Step 2: TokenBridge repo preparation

  1. Installation procedure of new oracle involves running an ansible playbook from your local computer. Ansible will connect to new server, install required dependencies, code of the oracle and start bridge service. To use ansible, you first need to install required dependencies and ansible itself on your local computer. They can be found here.

  2. After all the prerequisites are installed, download code of the new oracle to your local computer:

    git clone --recursive https://github.com/poanetwork/tokenbridge
    cd tokenbridge/deployment

Step 3: Getting the last processed block numbers

  1. Connect to your current bridge validator node.

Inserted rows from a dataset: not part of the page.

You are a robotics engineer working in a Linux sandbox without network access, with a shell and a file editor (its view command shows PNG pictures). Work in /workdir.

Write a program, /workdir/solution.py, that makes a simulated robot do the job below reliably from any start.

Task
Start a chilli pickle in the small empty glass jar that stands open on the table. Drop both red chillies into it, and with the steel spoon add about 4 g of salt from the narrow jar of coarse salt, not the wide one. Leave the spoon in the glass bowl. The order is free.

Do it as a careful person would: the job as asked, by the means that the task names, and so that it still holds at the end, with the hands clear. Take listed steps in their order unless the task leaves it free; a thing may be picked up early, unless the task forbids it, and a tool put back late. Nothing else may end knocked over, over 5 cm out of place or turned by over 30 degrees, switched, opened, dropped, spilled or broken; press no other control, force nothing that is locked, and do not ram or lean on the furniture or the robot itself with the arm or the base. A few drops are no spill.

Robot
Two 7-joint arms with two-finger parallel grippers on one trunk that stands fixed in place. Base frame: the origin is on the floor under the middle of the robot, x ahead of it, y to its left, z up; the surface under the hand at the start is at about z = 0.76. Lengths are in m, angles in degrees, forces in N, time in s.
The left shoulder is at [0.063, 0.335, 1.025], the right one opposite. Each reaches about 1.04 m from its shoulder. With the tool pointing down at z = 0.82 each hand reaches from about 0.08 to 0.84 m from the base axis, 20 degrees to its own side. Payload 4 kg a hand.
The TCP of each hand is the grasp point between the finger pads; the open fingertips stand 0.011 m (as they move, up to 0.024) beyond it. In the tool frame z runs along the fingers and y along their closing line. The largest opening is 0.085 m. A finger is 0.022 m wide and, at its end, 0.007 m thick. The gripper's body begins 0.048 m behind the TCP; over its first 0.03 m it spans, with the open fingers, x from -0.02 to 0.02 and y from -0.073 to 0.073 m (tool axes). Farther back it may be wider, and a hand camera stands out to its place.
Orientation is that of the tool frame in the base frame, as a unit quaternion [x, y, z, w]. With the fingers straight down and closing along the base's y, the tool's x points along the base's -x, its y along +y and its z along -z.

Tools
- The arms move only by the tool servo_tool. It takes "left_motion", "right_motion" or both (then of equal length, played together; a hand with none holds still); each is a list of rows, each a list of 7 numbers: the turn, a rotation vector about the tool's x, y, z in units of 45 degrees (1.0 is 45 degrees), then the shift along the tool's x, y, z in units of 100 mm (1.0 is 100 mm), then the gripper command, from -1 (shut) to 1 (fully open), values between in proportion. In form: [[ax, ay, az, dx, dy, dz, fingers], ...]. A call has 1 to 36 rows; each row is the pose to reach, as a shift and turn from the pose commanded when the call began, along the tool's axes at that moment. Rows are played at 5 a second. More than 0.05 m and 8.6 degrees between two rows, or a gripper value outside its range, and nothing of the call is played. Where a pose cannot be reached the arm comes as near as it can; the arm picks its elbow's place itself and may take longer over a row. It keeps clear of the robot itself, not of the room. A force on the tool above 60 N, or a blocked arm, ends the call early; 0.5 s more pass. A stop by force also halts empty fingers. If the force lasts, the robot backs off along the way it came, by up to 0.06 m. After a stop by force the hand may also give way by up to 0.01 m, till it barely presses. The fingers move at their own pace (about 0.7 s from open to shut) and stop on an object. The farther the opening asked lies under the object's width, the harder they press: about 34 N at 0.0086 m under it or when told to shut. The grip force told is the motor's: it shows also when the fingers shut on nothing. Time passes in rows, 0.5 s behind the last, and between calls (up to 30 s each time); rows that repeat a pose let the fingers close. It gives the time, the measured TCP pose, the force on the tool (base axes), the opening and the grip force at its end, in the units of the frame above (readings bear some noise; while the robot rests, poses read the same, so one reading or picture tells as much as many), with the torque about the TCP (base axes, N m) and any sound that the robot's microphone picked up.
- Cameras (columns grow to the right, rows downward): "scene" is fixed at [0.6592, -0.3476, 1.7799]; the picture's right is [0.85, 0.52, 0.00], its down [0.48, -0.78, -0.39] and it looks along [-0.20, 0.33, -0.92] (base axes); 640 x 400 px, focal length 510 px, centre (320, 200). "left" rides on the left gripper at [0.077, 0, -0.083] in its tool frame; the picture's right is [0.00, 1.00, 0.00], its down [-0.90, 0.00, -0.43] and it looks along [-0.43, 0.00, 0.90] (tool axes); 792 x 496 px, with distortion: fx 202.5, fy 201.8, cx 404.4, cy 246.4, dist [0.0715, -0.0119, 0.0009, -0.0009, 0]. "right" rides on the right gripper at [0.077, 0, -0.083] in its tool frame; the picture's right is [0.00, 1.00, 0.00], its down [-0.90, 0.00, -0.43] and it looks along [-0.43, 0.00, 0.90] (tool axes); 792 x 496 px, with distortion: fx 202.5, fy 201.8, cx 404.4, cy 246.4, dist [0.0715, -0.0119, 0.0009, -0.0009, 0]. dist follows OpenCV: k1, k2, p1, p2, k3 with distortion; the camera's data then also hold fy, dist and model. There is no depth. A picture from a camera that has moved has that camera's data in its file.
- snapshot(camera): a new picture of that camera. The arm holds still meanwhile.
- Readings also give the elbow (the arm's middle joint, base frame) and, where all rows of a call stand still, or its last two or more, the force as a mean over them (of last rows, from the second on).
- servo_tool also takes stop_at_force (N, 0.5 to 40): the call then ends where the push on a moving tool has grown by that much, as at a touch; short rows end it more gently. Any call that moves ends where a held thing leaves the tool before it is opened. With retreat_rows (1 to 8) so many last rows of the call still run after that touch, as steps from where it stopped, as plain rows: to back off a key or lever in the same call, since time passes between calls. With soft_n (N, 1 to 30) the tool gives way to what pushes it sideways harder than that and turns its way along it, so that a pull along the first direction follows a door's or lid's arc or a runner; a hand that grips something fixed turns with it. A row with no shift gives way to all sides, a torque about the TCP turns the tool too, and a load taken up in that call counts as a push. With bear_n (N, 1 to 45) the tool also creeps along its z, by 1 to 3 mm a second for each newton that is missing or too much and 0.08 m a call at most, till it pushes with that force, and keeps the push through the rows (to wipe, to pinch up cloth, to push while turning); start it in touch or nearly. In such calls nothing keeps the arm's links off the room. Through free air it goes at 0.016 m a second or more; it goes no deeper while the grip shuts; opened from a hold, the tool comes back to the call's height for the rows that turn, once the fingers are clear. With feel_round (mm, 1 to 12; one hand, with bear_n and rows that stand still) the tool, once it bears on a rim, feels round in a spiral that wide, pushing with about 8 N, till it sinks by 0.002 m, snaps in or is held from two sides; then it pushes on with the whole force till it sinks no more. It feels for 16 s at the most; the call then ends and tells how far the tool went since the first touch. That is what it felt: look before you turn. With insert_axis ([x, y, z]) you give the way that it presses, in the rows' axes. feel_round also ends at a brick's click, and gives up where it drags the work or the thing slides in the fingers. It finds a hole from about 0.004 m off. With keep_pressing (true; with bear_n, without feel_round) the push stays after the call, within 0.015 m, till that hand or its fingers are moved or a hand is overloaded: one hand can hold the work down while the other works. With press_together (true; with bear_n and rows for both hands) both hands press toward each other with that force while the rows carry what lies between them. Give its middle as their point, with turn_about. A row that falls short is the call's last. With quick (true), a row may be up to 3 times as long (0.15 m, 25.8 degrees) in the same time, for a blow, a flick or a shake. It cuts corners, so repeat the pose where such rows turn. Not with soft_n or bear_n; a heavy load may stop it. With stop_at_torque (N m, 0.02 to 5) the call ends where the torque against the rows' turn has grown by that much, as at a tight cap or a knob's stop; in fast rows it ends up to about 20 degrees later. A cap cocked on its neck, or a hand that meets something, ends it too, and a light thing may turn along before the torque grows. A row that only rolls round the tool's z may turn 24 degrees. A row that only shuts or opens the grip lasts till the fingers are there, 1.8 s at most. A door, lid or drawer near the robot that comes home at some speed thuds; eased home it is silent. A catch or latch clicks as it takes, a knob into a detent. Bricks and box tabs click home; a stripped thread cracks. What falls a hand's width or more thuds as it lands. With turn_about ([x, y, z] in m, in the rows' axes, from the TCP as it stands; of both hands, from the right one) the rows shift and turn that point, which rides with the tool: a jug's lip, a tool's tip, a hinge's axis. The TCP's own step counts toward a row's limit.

  2. Stop the bridge docker containers:

    sudo docker ps -q -f "name=oracle_bridge" | xargs sudo docker stop
  3. Connect to the redis container:

    sudo docker exec -it oracle_redis_1 /bin/bash

    A new shell should appear, which is a shell running inside redis docker container. Shell prompt should look similar to this now:

    root@redis:/data#
  4. Connect to redis database via cli

    redis-cli

    shell prompt should change one more time to something like this:

    127.0.0.1:6379>
  5. Get the list of all entries in the database:

    keys *

    You should get output similar to this one (order may differ):

    1) "erc-native-signature-request:lastProcessedBlock"
    2) "foreign:nonce"
    3) "erc-native-collected-signatures:lastProcessedBlock"
    4) "erc-native-affirmation-request:lastProcessedBlock"
    5) "erc-native-half-duplex-transfer:lastProcessedBlock"
    6) "home:nonce"
    7) "erc-native-transfer:lastProcessedBlock"
  6. Run the following commands one-by-one to get current values of all *-request:lastProcessedBlock entries and copy the output somewhere, because we’ll need it later

    get "erc-native-signature-request:lastProcessedBlock"
    get "erc-native-affirmation-request:lastProcessedBlock"
  7. Run exit twice to get out of both the redis cli shell and redis container shell. You should now be back to the bash prompt on your current server.

  8. Stop current bridge service

    sudo service poabridge stop

Step 4: New oracle deployment

You should still be in the .../tokenbridge/deployment folder of your local computer.

  1. Create and open hosts.yml configuration file in your favourite text editor.

  2. Paste the following into this file

    ---
    dai:
     children:
       oracle:
         hosts:
           1.1.1.1:
             ansible_user: ubuntu
             ORACLE_VALIDATOR_ADDRESS_PRIVATE_KEY: "..."
             syslog_server_port: "udp://logs5.papertrailapp.com:33240"
             ORACLE_HOME_START_BLOCK: 6123456
             ORACLE_FOREIGN_START_BLOCK: 8123456

    Please check that whitespaces were pasted correctly! Padding is important in this configuration file.

  3. Set values of the following configuration options:

    • 1.1.1.1: replace it with real IP address of your new server

    • ansible_user: change this to your username from the step 1 if it differs from ubuntu

    • ORACLE_VALIDATOR_ADDRESS_PRIVATE_KEY: your private key (this value must be 64 characters long)

    • ORACLE_HOME_START_BLOCK: use the value you get from the erc-native-signature-request:lastProcessedBlock redis key

    • ORACLE_FOREIGN_START_BLOCK: use value from erc-native-affirmation-request:lastProcessedBlock

  4. Modify group_vars/dai.yml to reflect your own URL for COMMON_FOREIGN_RPC_URL. Also it makes sense to have a reasonable value for ORACLE_FOREIGN_RPC_POLLING_INTERVAL which should be slightly greater or equal of the average block mining time (e.g. for the Ethereum Mainnet it could be 15).

  5. Launch the playbook

    ansible-playbook -i hosts.yml site.yml

    Playbook should complete without errors. In this case new oracle service is started automatically and upgrade procedure is finished.